Sounds good? Probably is good? Who knows? Nielsen, the third-party viewership tabulator, does publish a streaming chart (using a Shazam-like technology to detect what its participating households are streaming), though the chart’s accuracy has been refuted by Netflix. It is incomplete, at the least, since Nielsen only reports on that which is streamed on the televisions of its participating households, and not on mobile devices or computers. That this information does technically exist but is being withheld or shared in dribs and riddles makes the obfuscation clear and that much more frustrating. A start-up named Parrot has begun to track “demand expressions,” which incorporates a host of factors (like Google searches, Facebook likes, and pirated downloads) into its rubric. Another stab at the truth of what people like.

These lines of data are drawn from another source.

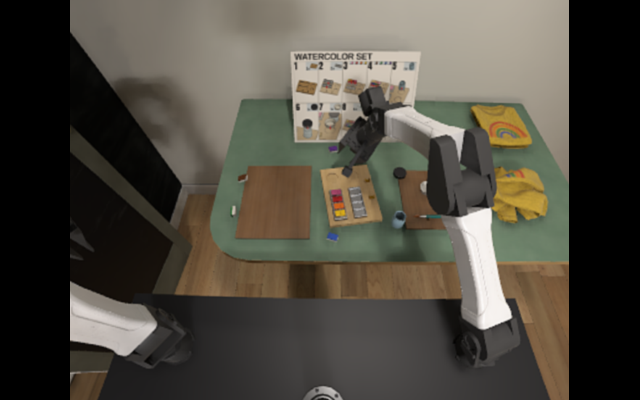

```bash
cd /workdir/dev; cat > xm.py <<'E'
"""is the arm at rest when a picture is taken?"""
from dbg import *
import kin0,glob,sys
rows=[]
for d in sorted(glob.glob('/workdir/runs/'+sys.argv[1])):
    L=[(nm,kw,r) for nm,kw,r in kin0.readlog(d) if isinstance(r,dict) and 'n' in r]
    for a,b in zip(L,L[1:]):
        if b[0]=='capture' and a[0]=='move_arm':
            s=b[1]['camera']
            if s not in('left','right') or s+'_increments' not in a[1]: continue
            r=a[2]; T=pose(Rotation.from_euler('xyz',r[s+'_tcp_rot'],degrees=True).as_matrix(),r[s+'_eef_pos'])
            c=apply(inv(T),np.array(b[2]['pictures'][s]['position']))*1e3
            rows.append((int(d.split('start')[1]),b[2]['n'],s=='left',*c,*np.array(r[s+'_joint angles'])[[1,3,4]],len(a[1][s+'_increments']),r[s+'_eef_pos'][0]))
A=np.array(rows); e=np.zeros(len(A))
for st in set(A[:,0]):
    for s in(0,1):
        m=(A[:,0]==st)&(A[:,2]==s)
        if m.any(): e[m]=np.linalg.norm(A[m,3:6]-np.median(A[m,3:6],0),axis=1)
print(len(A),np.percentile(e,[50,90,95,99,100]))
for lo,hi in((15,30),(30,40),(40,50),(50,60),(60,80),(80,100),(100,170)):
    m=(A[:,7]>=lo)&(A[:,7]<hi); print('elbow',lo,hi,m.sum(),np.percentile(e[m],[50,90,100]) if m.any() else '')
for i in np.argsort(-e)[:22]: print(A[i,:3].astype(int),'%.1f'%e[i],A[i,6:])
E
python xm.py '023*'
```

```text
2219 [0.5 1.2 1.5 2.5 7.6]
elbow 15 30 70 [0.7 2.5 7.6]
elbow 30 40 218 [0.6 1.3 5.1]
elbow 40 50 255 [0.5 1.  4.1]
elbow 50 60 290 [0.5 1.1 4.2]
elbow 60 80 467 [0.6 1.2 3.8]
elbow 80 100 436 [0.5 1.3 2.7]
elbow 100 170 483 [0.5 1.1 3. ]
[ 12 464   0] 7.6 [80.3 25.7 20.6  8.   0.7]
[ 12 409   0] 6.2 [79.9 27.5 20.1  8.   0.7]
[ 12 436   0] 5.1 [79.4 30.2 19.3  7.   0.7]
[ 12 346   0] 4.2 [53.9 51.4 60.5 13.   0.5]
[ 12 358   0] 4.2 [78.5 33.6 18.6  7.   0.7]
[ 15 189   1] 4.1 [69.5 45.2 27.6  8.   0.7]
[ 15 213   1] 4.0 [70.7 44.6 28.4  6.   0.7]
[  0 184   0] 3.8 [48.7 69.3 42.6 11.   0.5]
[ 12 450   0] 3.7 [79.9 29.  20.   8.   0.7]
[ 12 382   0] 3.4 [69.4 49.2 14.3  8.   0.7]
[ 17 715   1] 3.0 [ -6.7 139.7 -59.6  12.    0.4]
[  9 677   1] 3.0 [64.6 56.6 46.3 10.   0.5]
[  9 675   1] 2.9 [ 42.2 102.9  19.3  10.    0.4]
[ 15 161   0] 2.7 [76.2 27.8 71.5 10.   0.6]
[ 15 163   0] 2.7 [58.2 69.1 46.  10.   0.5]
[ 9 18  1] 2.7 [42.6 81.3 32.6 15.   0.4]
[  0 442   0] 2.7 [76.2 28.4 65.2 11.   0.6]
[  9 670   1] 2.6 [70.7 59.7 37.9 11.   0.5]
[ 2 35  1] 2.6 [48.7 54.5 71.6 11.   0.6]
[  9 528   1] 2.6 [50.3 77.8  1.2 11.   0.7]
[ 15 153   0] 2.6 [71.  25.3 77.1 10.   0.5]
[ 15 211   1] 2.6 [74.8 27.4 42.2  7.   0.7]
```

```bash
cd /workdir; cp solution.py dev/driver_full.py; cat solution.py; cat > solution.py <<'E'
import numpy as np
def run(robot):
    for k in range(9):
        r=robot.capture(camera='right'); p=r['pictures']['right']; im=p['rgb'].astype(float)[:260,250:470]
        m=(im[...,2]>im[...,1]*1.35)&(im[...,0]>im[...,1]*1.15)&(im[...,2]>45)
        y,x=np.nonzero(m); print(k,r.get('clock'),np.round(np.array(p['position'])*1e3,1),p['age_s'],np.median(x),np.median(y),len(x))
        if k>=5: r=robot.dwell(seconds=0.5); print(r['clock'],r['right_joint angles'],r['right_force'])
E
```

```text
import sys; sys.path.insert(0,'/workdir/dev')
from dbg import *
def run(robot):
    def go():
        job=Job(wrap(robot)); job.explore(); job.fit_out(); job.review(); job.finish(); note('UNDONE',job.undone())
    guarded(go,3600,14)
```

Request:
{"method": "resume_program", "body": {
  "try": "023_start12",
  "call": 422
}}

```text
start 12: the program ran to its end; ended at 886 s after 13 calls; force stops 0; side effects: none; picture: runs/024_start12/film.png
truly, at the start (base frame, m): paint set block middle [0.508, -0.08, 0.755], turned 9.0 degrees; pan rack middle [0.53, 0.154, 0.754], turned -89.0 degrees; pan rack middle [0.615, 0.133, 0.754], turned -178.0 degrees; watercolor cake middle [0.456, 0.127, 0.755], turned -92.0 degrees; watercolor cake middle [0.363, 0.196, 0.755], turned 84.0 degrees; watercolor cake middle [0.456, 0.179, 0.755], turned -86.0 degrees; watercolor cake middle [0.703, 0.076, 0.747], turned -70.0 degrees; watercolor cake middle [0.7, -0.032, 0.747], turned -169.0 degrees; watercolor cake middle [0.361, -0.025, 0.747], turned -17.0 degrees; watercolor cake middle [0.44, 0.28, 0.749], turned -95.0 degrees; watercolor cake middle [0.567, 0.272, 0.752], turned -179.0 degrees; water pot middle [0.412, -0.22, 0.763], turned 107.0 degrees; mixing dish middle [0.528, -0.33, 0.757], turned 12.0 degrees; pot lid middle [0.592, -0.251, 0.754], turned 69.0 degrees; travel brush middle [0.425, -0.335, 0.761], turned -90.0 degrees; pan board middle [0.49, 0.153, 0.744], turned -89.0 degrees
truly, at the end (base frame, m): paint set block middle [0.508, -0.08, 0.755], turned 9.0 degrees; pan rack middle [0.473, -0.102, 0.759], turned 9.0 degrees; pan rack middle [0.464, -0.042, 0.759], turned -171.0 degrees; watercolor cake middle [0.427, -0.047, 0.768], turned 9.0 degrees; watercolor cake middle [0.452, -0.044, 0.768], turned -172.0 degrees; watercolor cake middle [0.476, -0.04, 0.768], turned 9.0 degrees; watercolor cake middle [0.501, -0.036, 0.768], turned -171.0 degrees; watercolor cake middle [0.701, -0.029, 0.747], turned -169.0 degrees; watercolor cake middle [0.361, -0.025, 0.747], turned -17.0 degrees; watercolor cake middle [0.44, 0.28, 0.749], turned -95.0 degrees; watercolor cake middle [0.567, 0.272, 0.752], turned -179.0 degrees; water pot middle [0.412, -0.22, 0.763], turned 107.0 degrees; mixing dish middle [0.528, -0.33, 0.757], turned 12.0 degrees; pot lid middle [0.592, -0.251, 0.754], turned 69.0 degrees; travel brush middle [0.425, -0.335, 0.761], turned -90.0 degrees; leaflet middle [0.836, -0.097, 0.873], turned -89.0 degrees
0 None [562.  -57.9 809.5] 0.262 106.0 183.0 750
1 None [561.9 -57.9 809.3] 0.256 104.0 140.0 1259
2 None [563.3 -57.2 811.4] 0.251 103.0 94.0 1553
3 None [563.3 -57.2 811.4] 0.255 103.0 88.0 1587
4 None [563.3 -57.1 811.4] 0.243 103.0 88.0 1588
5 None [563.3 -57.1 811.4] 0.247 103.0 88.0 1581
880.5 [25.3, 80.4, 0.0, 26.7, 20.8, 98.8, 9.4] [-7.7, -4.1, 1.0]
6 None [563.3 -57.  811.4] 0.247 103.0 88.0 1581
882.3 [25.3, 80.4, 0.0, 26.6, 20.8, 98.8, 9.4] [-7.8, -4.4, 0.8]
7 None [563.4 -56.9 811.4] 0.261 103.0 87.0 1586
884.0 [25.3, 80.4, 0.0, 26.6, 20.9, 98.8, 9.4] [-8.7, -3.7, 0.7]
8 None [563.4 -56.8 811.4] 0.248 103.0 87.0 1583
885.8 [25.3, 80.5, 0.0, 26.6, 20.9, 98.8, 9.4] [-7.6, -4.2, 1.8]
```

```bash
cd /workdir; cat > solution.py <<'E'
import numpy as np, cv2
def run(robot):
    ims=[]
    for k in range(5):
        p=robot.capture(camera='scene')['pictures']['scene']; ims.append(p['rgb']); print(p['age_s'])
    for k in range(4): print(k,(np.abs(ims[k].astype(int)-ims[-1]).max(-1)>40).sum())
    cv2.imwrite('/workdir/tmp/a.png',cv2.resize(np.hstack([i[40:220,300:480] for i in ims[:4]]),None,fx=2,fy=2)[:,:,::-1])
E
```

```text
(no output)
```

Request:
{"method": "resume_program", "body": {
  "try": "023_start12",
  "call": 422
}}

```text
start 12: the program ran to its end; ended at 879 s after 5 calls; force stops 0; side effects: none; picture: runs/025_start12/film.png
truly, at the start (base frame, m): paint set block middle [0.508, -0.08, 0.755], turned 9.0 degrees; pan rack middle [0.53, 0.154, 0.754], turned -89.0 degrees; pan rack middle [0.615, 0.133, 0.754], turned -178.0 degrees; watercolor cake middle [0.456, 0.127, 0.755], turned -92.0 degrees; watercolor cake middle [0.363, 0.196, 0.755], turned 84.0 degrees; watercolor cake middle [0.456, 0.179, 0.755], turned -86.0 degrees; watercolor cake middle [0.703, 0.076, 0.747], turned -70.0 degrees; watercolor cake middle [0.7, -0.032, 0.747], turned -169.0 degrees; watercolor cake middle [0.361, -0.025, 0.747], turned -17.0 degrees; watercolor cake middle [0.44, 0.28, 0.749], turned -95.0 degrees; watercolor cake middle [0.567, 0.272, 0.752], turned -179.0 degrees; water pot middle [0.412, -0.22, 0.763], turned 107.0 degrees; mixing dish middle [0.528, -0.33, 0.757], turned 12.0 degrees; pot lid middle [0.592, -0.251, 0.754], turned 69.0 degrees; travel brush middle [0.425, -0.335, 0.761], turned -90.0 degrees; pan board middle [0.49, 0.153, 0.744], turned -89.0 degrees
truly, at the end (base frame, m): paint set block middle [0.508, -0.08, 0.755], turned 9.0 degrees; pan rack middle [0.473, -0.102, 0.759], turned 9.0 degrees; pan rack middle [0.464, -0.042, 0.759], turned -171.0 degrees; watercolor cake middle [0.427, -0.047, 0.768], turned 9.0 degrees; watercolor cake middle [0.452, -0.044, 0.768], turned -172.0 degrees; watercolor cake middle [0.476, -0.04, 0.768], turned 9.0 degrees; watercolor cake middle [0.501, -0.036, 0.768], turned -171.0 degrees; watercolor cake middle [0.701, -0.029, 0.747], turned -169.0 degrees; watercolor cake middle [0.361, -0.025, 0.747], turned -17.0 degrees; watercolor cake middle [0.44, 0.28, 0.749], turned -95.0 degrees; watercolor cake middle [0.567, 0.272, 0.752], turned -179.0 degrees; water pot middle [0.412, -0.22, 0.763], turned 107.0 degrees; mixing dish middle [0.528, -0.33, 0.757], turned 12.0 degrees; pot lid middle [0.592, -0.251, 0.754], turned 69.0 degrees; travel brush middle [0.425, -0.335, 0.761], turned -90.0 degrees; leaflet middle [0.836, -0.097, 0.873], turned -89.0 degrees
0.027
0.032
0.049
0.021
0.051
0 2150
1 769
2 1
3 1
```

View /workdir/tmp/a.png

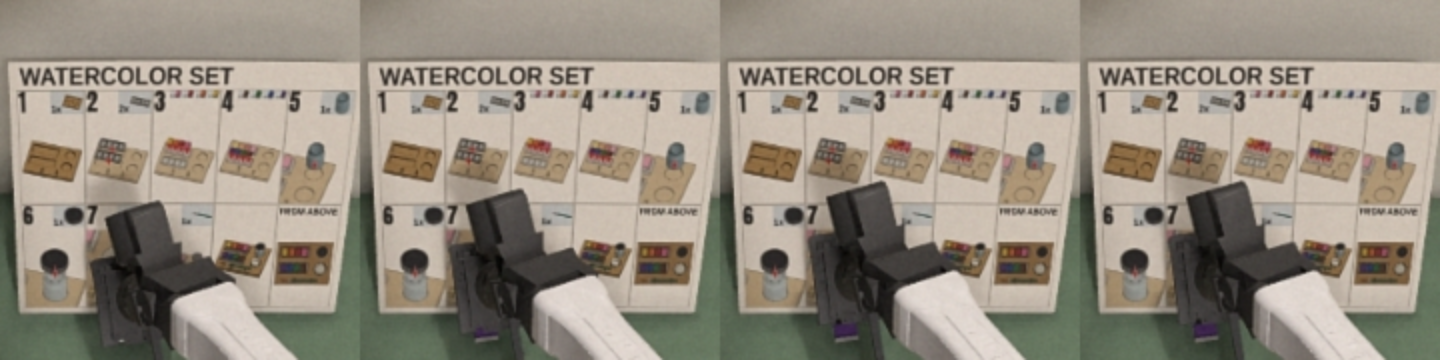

Our culture is increasingly a numbers game. The proliferation of social media means that those who participate have numbers attached to their name, which the public uses to orient itself. These numbers can mean the difference between getting work or not, appearing on television or not, being taken seriously or not. The entitlement and debased behavior of influencers is enough to illustrate why this is not a good thing. Humankind has a hierarchy problem, and the equality that many of us spent so much time this year considering and fighting for is at odds with our cultural predilection for ranking any- and everything, including ourselves. Our apparently lessening grip on what is truly popular has yielded a fuzzier understanding of the hit, one that surely is informed by whatever our feed says. (How many mentions do you think it takes to convince your brain that a TV show is “something people love?” I’m guessing maybe 20?) Our conception of relevance is vulnerable and increasingly individualized—we’re watching things alone together, sure, but we’re also watching them alone.